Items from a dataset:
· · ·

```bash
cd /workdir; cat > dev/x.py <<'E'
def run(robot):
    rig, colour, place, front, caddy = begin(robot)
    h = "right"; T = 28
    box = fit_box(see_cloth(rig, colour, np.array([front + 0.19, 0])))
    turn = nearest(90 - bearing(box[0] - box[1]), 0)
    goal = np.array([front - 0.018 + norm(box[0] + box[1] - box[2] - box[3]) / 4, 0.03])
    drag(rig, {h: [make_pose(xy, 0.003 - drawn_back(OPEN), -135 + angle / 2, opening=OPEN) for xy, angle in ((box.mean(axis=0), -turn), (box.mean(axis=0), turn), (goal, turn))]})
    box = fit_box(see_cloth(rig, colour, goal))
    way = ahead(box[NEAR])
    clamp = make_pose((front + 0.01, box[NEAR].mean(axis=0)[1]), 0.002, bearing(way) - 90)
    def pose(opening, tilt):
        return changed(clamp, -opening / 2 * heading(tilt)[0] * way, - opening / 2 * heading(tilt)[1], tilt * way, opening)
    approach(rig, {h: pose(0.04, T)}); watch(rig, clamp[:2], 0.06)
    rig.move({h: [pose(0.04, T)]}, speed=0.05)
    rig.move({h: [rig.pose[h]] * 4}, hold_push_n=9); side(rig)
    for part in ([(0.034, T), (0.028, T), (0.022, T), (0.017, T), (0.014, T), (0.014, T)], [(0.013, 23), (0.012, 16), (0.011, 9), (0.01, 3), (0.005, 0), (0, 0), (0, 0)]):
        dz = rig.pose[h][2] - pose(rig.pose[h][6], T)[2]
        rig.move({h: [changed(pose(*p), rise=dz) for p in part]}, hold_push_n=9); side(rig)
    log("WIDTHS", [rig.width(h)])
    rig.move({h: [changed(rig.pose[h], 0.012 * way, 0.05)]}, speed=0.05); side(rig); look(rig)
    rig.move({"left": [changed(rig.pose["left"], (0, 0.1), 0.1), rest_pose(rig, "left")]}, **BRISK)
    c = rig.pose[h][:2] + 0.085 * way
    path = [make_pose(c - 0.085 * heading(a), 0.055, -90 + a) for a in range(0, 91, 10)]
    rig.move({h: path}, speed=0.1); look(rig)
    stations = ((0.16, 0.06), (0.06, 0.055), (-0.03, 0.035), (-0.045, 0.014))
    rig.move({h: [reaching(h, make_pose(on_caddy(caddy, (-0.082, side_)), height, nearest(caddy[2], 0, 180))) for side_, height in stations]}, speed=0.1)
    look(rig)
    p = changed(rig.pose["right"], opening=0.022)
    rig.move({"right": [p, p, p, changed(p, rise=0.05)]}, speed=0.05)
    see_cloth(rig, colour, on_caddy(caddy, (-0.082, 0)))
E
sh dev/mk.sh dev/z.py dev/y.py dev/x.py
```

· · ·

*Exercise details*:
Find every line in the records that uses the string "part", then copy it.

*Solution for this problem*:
    for part in ([(0.034, T), (0.028, T), (0.022, T), (0.017, T), (0.014, T), (0.014, T)], [(0.013, 23), (0.012, 16), (0.011, 9), (0.01, 3), (0.005, 0), (0, 0), (0, 0)]):
        rig.move({h: [changed(pose(*p), rise=dz) for p in part]}, hold_push_n=9); side(rig)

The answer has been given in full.